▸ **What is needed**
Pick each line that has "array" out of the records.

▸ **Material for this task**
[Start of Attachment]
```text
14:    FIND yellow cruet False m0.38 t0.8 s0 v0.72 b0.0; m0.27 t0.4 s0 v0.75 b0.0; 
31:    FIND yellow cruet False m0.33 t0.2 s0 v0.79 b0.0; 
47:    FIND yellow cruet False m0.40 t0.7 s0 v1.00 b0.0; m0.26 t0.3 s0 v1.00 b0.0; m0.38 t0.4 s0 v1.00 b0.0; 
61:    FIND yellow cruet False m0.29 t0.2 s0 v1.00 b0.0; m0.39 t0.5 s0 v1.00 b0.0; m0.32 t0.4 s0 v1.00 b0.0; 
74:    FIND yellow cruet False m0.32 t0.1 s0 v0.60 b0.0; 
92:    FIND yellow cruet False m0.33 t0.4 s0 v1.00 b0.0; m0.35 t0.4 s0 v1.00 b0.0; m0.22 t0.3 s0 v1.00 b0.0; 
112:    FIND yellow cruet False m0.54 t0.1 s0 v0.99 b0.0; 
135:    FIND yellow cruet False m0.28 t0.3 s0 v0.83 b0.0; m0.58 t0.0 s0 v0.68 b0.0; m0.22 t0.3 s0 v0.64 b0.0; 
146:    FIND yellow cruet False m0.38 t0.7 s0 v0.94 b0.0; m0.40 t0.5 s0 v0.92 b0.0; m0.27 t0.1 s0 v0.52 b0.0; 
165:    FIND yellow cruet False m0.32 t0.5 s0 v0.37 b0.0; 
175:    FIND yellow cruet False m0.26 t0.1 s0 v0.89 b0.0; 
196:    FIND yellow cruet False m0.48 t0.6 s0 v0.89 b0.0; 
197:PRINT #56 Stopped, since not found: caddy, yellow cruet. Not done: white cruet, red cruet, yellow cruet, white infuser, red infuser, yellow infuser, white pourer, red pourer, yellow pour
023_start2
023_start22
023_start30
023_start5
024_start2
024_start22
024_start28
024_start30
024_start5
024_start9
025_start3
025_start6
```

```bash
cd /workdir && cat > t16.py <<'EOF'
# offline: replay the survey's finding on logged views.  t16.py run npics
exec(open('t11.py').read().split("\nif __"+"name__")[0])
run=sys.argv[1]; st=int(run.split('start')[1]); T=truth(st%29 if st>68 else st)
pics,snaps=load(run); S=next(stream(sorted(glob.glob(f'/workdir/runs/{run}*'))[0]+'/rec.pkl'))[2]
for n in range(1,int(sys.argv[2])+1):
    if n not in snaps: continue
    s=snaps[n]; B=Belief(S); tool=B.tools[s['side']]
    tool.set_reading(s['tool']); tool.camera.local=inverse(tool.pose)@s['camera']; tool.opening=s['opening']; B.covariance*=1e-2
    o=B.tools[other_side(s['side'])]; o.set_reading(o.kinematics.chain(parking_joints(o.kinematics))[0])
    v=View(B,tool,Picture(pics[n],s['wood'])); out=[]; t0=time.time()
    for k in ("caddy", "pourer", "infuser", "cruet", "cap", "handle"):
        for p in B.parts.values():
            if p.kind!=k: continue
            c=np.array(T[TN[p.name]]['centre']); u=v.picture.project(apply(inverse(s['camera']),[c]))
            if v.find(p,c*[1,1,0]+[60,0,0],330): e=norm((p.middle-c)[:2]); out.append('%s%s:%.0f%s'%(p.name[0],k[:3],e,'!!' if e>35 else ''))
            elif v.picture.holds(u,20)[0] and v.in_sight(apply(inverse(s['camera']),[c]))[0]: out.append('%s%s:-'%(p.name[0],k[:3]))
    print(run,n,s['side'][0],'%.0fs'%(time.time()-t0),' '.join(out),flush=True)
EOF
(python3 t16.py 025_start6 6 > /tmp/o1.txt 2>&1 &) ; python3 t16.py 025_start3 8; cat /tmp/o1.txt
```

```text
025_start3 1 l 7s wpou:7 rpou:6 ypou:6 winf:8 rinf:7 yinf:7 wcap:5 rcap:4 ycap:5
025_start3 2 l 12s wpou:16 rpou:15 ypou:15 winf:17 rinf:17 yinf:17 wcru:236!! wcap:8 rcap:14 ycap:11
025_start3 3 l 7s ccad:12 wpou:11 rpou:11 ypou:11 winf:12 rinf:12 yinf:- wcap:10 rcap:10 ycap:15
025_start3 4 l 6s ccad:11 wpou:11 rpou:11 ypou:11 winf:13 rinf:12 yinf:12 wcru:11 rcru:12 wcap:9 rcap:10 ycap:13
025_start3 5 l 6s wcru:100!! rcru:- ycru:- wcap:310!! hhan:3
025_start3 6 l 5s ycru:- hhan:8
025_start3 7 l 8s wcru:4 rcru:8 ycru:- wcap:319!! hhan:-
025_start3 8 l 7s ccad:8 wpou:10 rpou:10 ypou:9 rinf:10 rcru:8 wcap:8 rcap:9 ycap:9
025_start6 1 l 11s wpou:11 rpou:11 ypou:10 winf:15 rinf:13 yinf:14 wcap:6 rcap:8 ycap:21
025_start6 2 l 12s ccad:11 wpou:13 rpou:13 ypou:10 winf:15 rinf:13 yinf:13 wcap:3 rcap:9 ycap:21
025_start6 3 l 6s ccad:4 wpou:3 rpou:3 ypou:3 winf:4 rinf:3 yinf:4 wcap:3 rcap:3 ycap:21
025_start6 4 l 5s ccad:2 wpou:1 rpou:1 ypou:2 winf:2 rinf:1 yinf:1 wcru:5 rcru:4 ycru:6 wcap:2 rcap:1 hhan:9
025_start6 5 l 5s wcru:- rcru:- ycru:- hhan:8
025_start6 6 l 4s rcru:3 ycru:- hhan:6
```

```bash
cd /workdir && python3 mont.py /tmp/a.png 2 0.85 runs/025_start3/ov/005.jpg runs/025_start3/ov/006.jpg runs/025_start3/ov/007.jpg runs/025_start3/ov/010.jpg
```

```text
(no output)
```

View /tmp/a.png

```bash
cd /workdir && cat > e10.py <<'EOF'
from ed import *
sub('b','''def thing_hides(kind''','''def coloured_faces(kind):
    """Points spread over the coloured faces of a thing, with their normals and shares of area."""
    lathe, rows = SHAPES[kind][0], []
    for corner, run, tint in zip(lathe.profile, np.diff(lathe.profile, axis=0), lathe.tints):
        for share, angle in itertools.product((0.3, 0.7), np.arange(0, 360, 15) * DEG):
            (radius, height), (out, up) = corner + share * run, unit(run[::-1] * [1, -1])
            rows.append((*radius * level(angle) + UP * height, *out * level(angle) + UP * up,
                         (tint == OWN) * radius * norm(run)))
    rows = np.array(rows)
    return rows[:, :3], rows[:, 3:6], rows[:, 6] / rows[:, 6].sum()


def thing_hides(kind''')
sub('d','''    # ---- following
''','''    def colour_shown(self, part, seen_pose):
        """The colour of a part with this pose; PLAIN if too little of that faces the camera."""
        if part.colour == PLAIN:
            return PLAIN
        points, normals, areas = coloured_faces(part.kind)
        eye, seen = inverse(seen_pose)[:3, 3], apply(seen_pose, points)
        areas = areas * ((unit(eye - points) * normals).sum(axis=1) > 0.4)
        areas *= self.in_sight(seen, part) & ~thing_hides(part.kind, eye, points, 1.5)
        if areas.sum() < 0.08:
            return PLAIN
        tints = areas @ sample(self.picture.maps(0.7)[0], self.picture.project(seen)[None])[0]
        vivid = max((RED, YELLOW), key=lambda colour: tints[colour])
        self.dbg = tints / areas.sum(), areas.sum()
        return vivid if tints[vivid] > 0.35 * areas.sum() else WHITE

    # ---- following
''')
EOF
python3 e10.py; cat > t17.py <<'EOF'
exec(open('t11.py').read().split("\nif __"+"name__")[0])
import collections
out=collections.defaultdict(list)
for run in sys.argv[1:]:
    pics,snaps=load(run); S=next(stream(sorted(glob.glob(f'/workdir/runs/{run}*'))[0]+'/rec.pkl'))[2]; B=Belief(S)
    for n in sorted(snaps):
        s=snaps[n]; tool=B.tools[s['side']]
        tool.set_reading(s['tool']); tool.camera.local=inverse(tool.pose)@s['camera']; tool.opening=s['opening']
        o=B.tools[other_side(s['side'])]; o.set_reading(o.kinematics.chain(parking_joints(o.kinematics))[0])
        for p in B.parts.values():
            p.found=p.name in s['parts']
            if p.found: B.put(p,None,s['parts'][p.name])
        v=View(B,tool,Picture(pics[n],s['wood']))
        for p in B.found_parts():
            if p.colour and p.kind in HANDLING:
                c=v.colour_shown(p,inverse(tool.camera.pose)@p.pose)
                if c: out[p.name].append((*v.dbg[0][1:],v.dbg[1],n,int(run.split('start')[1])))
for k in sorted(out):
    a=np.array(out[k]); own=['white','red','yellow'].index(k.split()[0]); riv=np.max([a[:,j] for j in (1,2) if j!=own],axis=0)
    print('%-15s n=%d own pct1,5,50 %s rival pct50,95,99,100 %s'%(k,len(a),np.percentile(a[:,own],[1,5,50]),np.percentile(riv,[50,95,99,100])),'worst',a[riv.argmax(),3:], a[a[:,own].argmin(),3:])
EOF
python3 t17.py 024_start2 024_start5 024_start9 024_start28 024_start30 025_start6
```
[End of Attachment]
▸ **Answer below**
            c=np.array(T[TN[p.name]]['centre']); u=v.picture.project(apply(inverse(s['camera']),[c]))
    rows = np.array(rows)
    a=np.array(out[k]); own=['white','red','yellow'].index(k.split()[0]); riv=np.max([a[:,j] for j in (1,2) if j!=own],axis=0)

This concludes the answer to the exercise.